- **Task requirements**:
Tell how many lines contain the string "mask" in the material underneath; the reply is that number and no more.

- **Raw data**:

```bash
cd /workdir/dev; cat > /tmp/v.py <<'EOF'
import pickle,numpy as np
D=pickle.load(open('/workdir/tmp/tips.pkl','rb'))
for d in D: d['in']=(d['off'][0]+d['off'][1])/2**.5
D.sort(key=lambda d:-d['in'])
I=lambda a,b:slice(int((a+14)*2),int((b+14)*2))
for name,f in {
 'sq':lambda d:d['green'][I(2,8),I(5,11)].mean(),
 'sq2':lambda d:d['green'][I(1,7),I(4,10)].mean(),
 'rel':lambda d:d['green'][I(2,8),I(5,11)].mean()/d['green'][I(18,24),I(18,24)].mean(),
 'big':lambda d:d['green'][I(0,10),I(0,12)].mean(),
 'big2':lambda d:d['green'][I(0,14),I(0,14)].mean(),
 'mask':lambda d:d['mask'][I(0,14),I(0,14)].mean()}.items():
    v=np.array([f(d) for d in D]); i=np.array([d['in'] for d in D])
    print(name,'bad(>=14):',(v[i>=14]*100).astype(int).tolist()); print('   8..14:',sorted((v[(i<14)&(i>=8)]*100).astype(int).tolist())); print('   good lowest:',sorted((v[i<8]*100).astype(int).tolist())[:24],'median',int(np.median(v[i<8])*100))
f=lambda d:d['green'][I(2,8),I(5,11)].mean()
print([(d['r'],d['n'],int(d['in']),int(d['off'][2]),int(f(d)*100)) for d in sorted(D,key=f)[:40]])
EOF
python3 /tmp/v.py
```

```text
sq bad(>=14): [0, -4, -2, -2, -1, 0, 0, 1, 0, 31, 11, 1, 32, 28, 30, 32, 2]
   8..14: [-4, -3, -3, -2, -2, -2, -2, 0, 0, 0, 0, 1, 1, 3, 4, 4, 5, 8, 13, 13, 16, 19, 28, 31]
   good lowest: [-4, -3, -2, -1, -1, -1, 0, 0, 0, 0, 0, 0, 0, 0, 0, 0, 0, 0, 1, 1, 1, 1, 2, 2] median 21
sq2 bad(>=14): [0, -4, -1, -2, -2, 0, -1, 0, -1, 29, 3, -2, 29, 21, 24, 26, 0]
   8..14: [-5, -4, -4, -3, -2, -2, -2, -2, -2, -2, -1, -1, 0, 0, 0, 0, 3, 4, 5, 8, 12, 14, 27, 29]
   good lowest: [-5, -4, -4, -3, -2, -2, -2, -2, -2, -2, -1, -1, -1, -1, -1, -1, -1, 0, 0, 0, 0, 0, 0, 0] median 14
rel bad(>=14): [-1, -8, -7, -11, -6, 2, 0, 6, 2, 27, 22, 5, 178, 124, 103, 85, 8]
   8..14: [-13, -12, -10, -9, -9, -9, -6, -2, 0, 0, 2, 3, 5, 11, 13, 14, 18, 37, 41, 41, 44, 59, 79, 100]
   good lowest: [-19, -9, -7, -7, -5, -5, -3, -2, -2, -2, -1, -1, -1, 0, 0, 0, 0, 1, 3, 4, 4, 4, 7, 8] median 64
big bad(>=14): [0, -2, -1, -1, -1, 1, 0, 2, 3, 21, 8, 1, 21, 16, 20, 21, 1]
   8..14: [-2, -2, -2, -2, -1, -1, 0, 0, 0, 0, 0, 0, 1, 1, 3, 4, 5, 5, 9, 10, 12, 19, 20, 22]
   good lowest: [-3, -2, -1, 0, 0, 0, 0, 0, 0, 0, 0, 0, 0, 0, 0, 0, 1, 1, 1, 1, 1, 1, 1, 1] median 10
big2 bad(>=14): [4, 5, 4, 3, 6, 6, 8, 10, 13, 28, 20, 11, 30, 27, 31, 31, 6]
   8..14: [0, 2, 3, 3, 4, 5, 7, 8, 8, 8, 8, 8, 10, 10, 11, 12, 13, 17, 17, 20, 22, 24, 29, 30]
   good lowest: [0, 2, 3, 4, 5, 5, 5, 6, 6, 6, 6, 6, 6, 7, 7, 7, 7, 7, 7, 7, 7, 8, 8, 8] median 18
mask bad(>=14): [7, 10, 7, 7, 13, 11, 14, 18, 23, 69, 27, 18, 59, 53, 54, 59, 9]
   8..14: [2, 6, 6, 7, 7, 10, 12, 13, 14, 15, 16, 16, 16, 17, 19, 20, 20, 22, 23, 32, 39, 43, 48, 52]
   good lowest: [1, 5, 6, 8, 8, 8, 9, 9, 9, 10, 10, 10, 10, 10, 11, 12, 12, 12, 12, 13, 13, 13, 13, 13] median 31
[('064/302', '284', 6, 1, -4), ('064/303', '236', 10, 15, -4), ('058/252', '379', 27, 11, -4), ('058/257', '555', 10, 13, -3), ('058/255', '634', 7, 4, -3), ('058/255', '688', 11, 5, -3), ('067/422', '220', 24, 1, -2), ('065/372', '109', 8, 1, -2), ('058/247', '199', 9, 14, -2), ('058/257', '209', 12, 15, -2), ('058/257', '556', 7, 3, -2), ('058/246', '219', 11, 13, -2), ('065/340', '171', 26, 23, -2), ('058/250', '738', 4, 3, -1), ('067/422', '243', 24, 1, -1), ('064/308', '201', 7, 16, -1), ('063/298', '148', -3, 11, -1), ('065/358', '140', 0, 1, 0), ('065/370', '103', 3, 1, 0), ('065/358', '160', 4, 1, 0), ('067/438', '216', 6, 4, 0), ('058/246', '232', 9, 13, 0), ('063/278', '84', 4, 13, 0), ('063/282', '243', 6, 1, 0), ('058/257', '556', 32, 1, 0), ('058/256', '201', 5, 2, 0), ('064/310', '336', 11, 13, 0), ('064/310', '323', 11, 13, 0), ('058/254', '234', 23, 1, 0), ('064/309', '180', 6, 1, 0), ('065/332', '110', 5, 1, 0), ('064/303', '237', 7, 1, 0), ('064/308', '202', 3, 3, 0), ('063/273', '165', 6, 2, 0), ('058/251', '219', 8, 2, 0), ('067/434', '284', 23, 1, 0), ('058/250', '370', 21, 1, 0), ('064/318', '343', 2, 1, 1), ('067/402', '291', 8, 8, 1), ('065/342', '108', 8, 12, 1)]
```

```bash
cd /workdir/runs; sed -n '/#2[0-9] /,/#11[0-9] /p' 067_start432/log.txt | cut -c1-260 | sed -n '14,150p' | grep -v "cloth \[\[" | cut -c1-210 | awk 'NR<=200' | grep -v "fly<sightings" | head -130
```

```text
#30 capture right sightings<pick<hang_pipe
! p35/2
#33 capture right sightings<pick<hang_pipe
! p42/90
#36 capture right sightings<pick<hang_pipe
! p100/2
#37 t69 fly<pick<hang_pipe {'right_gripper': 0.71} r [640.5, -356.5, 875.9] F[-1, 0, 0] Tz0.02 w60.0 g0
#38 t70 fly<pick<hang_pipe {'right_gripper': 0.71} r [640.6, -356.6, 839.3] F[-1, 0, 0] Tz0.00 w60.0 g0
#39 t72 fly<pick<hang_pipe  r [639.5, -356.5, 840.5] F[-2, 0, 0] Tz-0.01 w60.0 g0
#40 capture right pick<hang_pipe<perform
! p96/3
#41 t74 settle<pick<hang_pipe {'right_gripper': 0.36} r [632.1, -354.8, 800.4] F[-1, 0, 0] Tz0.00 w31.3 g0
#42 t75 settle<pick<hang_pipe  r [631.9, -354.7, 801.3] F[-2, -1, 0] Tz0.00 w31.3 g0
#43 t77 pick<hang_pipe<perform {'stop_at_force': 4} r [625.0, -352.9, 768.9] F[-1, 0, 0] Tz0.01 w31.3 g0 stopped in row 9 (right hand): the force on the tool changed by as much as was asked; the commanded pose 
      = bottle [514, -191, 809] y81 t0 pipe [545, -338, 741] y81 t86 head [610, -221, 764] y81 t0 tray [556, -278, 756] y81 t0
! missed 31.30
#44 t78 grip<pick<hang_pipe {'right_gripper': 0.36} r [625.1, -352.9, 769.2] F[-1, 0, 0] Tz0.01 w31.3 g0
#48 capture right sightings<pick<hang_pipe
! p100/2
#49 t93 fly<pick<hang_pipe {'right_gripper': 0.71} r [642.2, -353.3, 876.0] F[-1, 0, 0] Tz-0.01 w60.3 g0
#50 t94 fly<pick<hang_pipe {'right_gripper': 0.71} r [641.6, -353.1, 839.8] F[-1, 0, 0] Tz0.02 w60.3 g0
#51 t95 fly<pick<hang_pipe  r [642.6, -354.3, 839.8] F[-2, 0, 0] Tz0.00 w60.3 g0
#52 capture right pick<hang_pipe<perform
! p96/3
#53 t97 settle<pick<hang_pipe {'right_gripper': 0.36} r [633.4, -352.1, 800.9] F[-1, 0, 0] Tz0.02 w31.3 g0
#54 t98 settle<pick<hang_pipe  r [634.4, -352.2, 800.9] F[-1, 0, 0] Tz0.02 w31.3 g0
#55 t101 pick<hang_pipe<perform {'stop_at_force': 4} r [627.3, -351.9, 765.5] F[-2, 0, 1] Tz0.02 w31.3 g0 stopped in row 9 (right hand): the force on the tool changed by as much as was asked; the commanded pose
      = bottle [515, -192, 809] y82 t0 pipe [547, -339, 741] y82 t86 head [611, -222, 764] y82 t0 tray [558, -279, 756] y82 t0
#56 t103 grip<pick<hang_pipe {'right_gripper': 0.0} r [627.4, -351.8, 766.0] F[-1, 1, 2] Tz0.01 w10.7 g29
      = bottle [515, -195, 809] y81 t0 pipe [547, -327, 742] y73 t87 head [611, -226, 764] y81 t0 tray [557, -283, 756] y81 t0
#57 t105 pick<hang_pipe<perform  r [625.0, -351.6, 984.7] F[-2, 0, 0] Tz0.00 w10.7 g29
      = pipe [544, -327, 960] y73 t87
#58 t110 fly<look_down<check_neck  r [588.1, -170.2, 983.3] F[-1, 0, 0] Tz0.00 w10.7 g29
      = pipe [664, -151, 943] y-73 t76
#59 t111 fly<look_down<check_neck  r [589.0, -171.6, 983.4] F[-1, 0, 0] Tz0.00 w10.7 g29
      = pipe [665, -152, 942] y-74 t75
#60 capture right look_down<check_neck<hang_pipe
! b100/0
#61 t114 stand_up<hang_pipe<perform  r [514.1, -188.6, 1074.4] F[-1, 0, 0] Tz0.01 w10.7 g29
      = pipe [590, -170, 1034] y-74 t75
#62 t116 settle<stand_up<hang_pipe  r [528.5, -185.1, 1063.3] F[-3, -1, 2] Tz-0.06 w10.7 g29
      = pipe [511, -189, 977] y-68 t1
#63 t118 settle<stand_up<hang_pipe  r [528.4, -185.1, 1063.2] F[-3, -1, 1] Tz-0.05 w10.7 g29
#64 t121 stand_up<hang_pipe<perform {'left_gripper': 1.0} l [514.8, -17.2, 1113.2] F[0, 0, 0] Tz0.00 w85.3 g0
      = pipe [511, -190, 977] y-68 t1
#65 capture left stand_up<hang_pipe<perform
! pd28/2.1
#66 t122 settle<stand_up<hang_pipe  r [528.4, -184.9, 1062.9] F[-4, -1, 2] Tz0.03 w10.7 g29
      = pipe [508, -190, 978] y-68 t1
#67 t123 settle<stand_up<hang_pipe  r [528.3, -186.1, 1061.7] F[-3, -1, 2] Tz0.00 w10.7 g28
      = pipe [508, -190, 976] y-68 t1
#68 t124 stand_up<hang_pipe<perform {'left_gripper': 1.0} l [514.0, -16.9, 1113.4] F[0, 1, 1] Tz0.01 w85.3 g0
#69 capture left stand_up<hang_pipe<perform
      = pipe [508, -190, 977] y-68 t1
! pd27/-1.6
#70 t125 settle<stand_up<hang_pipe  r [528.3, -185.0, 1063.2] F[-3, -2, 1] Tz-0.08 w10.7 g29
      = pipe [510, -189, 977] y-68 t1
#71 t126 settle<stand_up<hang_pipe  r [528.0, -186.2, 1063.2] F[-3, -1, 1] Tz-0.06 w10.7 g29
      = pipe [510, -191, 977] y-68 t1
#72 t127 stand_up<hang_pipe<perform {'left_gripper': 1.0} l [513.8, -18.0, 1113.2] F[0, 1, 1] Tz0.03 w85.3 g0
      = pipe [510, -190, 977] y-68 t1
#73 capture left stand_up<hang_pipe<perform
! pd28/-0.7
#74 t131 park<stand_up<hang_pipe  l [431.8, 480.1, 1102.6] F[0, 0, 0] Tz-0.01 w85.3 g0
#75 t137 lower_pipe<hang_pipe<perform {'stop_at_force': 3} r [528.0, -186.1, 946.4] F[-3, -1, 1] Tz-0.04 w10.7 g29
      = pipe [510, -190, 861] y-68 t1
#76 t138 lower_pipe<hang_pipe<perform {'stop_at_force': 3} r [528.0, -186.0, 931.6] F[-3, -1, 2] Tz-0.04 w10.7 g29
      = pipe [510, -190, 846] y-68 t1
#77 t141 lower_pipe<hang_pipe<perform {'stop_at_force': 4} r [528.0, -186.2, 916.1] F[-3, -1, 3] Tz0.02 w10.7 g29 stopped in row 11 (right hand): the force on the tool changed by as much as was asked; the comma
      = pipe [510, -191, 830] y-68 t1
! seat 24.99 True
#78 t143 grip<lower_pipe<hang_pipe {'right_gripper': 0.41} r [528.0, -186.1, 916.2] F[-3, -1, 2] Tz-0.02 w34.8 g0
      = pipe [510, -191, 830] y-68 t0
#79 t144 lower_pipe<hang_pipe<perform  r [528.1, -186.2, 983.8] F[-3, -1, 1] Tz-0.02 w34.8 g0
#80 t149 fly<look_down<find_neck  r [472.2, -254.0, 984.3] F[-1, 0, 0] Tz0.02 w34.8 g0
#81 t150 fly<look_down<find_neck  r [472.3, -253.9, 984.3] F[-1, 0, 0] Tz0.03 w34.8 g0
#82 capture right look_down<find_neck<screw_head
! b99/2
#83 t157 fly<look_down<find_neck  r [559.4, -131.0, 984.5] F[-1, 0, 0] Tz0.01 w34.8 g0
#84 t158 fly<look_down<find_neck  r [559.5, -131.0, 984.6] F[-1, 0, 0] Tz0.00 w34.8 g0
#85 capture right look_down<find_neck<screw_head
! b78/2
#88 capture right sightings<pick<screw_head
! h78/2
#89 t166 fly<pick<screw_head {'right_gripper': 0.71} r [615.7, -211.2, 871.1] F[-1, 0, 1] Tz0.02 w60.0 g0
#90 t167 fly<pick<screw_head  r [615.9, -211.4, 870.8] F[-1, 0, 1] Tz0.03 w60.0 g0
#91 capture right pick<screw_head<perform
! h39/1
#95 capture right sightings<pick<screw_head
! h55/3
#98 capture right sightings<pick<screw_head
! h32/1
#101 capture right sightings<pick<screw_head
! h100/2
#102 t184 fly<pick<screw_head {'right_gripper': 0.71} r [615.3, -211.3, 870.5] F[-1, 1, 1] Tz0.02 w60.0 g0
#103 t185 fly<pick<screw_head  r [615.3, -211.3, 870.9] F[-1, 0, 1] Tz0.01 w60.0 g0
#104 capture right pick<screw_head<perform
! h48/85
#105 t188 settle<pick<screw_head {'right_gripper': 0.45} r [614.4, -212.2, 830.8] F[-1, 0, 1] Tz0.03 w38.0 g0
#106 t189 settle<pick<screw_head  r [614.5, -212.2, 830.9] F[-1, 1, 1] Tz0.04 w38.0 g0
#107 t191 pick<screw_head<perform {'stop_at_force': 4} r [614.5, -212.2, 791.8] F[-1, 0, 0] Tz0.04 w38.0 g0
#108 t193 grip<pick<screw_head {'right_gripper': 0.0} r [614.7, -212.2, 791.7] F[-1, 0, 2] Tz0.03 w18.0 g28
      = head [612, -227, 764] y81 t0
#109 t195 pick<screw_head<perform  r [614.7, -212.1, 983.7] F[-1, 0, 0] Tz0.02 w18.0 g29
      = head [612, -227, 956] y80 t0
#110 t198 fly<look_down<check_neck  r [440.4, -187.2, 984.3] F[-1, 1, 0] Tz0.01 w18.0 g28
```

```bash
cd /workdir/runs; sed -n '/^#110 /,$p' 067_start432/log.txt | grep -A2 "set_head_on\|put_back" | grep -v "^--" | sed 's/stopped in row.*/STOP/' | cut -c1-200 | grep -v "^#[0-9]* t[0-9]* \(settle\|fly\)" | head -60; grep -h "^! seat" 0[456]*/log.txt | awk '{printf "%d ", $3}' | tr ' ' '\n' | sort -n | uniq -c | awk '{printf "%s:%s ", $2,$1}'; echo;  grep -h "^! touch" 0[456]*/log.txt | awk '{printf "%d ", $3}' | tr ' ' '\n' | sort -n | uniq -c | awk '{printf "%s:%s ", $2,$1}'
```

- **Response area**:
2